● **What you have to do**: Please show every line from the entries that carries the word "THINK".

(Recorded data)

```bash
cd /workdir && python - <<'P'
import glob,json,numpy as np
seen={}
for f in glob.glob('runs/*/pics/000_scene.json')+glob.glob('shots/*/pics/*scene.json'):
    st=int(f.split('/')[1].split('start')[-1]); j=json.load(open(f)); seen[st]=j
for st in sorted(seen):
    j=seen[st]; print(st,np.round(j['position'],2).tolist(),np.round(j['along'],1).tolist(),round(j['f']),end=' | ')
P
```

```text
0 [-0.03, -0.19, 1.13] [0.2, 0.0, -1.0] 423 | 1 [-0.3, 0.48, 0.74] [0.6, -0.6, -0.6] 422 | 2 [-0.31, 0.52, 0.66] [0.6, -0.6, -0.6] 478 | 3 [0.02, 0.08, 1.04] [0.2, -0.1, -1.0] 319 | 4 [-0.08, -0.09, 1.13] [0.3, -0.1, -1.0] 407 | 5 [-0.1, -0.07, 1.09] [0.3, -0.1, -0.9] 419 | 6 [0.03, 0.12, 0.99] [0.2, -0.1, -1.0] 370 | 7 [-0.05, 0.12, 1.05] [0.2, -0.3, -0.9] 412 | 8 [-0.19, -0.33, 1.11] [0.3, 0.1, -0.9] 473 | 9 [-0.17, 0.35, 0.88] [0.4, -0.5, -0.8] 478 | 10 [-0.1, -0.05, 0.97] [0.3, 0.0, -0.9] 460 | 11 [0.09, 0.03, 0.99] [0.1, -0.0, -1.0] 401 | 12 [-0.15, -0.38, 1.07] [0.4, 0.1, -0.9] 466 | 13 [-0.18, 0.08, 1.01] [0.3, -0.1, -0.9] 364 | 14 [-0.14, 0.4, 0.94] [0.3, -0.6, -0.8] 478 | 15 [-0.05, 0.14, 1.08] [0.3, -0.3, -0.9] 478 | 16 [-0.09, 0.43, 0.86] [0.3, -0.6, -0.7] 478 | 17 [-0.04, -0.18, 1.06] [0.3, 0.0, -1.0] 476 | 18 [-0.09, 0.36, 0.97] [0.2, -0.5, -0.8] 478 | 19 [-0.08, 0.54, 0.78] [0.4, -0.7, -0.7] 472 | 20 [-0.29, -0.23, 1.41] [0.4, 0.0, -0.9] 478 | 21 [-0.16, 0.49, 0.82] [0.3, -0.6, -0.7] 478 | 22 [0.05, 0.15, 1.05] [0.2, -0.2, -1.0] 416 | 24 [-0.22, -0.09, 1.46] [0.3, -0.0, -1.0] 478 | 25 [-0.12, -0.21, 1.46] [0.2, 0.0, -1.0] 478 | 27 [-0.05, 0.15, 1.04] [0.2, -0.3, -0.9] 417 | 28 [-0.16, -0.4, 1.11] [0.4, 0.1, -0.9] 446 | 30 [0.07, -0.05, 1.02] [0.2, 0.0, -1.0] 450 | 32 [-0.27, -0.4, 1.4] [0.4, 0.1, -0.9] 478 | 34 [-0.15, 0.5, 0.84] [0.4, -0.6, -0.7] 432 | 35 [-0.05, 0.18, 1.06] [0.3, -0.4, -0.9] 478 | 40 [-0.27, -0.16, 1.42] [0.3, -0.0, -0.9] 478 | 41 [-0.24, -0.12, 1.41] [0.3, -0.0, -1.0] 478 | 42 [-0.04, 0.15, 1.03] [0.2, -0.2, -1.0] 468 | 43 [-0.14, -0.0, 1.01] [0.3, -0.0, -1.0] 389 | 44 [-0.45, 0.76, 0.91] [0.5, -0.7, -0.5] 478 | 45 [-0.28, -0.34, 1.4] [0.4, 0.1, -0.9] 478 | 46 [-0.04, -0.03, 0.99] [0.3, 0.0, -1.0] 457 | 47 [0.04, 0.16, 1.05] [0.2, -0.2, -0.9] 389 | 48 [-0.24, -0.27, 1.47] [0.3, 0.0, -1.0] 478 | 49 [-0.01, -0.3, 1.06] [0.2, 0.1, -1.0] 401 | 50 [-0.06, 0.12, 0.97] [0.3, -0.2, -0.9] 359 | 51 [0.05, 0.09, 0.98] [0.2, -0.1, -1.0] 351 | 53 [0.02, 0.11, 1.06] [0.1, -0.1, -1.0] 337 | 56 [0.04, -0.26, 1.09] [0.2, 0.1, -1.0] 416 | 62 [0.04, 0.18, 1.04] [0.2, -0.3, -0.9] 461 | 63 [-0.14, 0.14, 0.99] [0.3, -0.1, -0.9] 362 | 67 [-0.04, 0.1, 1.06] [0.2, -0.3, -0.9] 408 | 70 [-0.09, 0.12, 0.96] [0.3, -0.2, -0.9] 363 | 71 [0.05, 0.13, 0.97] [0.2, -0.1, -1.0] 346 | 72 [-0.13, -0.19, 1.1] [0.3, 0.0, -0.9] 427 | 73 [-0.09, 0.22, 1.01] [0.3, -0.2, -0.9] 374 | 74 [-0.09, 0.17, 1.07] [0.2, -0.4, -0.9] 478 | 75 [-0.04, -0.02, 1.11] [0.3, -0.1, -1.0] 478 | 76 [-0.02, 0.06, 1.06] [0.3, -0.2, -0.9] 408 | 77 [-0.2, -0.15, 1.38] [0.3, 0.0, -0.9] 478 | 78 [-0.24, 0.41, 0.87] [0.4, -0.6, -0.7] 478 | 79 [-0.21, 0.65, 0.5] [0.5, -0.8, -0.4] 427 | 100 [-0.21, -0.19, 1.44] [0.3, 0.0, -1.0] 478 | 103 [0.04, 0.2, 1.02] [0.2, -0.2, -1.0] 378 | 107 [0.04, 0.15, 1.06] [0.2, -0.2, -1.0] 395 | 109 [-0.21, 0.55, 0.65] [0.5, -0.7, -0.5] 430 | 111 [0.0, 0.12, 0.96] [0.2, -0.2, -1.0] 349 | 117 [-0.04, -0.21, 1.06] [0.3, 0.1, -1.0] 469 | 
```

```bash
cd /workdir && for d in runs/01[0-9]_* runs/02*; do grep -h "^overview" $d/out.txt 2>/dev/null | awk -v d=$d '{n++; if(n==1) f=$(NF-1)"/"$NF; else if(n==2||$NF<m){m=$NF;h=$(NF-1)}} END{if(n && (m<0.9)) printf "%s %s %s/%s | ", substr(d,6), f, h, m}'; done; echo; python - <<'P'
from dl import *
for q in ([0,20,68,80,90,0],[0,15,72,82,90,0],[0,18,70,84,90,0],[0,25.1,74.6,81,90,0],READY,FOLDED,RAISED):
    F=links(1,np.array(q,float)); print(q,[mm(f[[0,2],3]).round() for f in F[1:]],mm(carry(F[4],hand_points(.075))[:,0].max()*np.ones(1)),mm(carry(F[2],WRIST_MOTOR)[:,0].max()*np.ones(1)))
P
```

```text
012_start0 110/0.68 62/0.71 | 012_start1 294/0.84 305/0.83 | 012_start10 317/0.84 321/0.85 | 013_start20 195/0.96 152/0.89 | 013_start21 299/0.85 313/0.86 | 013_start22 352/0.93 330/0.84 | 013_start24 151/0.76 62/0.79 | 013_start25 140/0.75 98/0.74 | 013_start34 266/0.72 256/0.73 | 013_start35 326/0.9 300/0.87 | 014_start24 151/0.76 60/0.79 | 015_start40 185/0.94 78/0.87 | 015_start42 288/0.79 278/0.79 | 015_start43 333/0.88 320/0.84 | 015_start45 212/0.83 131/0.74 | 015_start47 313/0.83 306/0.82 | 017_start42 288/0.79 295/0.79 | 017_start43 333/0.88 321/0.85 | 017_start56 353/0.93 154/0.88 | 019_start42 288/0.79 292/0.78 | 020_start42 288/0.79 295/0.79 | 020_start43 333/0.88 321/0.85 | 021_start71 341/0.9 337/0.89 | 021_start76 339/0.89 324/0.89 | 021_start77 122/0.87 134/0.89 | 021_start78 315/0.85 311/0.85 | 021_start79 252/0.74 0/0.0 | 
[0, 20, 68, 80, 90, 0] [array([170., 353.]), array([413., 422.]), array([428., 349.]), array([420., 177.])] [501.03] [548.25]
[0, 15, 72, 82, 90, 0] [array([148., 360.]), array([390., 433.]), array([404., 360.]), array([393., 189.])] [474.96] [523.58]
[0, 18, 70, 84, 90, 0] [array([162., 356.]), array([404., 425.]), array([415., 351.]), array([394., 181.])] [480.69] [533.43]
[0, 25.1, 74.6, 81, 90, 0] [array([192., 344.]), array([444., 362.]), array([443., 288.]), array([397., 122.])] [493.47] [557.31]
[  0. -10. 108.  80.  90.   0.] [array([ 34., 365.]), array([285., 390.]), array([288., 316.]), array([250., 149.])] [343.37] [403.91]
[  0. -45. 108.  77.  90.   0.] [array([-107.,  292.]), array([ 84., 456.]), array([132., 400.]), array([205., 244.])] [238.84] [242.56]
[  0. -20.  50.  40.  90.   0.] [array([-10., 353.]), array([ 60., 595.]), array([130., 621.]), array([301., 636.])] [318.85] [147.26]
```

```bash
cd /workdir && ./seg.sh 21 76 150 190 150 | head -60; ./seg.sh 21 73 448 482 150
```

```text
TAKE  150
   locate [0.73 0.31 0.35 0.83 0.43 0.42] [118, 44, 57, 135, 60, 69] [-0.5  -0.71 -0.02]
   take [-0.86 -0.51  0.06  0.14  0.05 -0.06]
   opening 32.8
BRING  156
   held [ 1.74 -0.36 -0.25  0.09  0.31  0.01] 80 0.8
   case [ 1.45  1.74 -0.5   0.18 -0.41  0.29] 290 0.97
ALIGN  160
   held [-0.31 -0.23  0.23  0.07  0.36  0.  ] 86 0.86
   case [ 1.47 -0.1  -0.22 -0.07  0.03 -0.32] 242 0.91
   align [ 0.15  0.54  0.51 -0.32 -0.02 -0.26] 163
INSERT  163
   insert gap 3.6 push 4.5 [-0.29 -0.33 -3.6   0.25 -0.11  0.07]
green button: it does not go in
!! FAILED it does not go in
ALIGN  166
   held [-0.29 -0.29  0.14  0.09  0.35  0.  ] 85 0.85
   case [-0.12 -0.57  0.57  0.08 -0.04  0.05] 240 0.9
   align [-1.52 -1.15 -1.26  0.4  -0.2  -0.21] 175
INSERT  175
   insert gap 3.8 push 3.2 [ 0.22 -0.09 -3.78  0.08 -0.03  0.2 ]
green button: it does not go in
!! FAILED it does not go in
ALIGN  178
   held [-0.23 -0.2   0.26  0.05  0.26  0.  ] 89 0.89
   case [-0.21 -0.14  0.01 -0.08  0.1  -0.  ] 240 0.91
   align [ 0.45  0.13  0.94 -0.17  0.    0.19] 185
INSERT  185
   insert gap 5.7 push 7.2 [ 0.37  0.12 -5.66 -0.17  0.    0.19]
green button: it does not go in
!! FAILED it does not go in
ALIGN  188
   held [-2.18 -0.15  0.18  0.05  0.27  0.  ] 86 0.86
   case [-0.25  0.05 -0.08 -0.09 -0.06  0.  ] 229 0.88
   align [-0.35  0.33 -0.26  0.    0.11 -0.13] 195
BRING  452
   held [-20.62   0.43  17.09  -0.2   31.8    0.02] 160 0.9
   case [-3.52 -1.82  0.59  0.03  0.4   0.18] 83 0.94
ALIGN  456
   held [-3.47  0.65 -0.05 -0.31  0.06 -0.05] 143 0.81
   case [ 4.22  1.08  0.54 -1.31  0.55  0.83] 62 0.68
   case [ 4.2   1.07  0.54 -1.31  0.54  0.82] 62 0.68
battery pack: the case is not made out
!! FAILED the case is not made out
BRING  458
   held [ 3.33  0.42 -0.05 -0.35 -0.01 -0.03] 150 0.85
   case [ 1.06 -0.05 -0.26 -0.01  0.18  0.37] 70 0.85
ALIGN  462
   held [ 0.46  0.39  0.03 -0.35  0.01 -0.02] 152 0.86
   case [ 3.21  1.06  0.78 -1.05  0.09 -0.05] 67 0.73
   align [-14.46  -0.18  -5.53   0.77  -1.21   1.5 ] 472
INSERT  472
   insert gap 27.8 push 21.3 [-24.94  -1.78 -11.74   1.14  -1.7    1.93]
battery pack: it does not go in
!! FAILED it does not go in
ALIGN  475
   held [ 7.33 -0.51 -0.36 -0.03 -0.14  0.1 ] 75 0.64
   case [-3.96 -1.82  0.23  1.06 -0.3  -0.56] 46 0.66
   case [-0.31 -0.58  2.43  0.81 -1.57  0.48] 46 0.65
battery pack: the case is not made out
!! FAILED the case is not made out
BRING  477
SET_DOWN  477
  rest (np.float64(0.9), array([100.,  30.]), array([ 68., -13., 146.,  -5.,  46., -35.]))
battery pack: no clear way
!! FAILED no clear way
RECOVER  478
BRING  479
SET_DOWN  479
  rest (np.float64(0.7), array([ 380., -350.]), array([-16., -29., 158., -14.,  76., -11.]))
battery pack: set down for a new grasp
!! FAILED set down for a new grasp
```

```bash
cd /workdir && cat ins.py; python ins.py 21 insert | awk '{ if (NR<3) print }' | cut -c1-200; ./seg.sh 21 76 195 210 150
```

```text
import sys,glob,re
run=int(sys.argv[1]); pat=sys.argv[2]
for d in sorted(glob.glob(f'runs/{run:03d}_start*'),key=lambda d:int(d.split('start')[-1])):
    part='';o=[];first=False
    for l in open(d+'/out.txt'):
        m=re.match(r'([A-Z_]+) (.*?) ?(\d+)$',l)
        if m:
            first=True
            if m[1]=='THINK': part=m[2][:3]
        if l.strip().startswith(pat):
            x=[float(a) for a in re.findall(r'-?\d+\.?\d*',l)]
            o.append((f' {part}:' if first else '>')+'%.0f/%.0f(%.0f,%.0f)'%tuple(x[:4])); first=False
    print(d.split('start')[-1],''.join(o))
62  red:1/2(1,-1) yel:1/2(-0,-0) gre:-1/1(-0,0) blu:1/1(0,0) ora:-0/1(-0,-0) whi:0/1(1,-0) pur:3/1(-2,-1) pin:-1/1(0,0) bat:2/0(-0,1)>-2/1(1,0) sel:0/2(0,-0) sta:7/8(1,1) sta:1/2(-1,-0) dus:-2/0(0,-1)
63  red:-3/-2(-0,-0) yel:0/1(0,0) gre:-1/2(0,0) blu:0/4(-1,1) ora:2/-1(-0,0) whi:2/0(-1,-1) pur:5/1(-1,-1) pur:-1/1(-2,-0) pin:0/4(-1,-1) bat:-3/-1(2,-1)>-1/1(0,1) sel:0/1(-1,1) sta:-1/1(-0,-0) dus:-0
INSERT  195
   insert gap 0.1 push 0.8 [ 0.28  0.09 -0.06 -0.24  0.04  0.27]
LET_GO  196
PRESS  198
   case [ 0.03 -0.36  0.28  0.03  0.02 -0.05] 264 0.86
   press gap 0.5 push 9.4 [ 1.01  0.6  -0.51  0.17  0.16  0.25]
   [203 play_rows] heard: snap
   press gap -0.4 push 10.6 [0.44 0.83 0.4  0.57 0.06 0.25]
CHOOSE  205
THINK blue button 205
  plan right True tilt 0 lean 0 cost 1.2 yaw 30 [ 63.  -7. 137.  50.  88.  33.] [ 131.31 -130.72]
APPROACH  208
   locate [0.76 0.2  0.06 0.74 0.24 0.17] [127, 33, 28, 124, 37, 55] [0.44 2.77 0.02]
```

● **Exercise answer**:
            if m[1]=='THINK': part=m[2][:3]
THINK blue button 205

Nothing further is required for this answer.